On my trip I got to visit Okinawa, Osaka, Kyoto and Tokyo. Rebecca, the friend I mentioned, moved to Okinawa with her husband after they were stationed there by the Navy. Their new home was my first stop. As Rebecca put it, Okinawa is “Japan-lite”. The island carries a lot of western influence thanks to the Naval base and a complicated history of war and changing states of independence. It’s a beautiful tropical island juxtaposed by heavy, utilitarian architecture. Most buildings have a focus on structure intended to withstand tsunamis and the coast is lined with impressive concrete barrier walls broken up by patterned joints. Every so often you’ll see a building covered in playfully pastel or iridescent exterior tile breaking up the blocks of gray mid-rises. Those were my favorite. That said, there’s definitely something spooky in the air in Okinawa. Many say the island is haunted due to World War II. Environmentally speaking, you can feel the same eeriness in instances of oddly paired cityscapes – think snorkeling a beautiful reef next to giant concrete tetrapods.

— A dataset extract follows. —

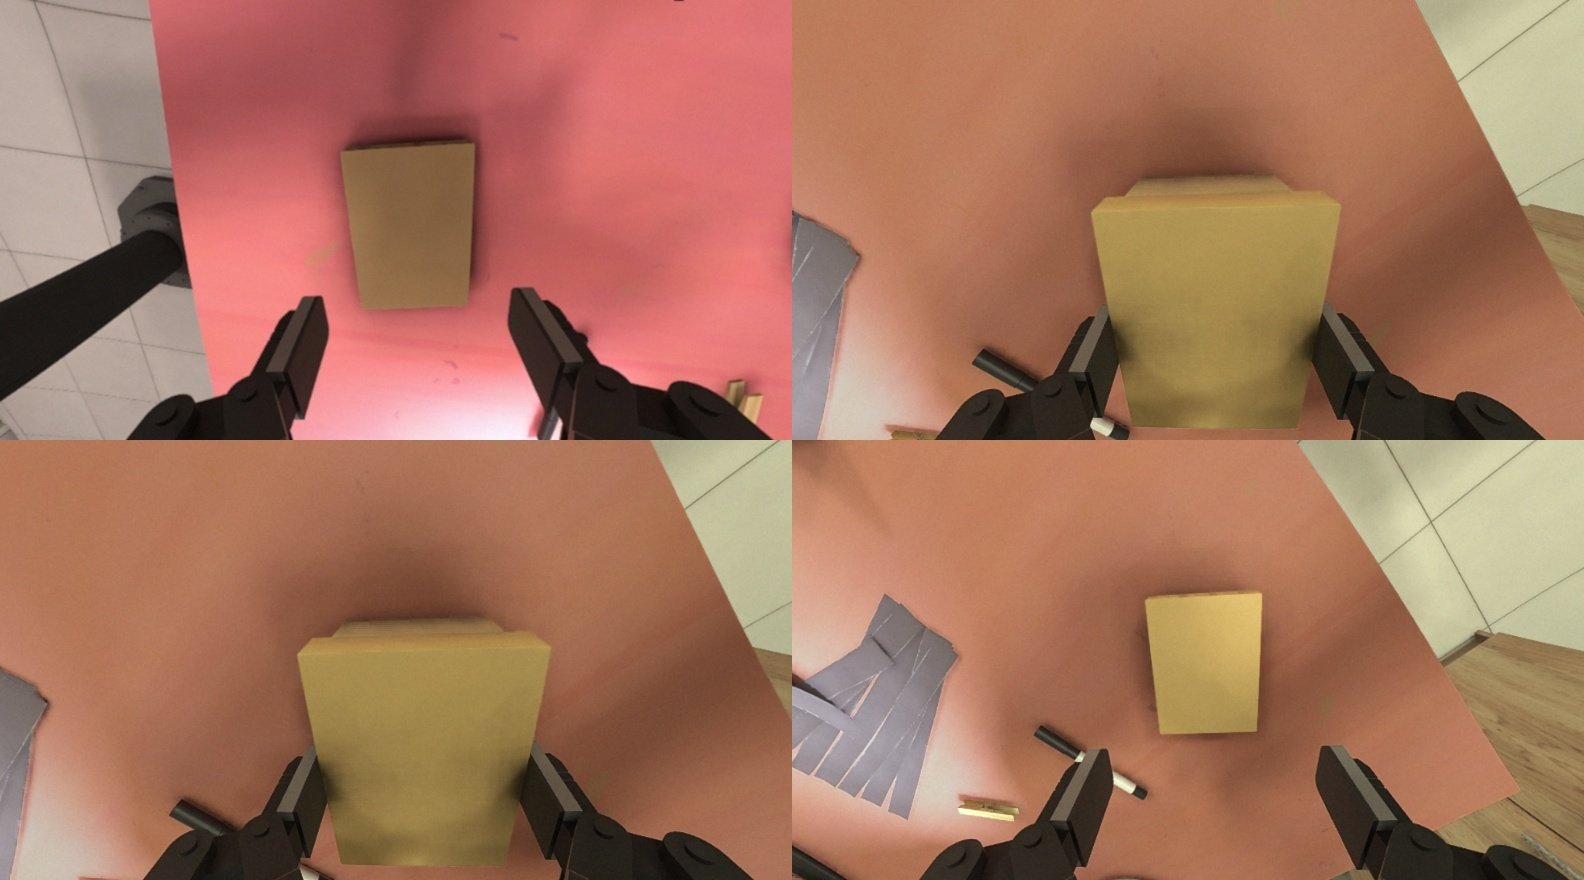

After a brief stint in Okinawa, we flew to the main island starting in Osaka. I originally proposed we skip Osaka for schedule’s sake but Rebecca insisted I would like it. She was right. Osaka has a special chaotic energy the rest of the island doesn’t. It’s vibrant, young, gritty, frankly a little dirty, yet bright. Admittedly, I’ve always found a touch of chaos fun. Busy alley ways littered in signage and neon are everywhere you look. The giant LED animated screens, super graphics, flashy ads and over the top caricature installations are in constant competition for your attention. It’s like a super charged, unintentional version of maximalism. There are moments of charm hidden in the chaos, too. Just on the other side of hung noren, you’ll have some of the best ramen of your life rubbing elbows at a tiny counter where the outside world is drowned out by the subtle hum of the kitchen and the sounds of polite slurping. These hole in the wall establishments hold touches of tradition in wood tile menus and authentic cooking practices on display in open kitchens just an arms length away. Osaka energized me in an “I’m ready to eat some questionable skewers and get happily lost on the subway” kind of way.
To be continued…
My Japan obsession started with Hello Kitty. Also, the airport is 100% Christmas Eve for adults (when things are going smoothly)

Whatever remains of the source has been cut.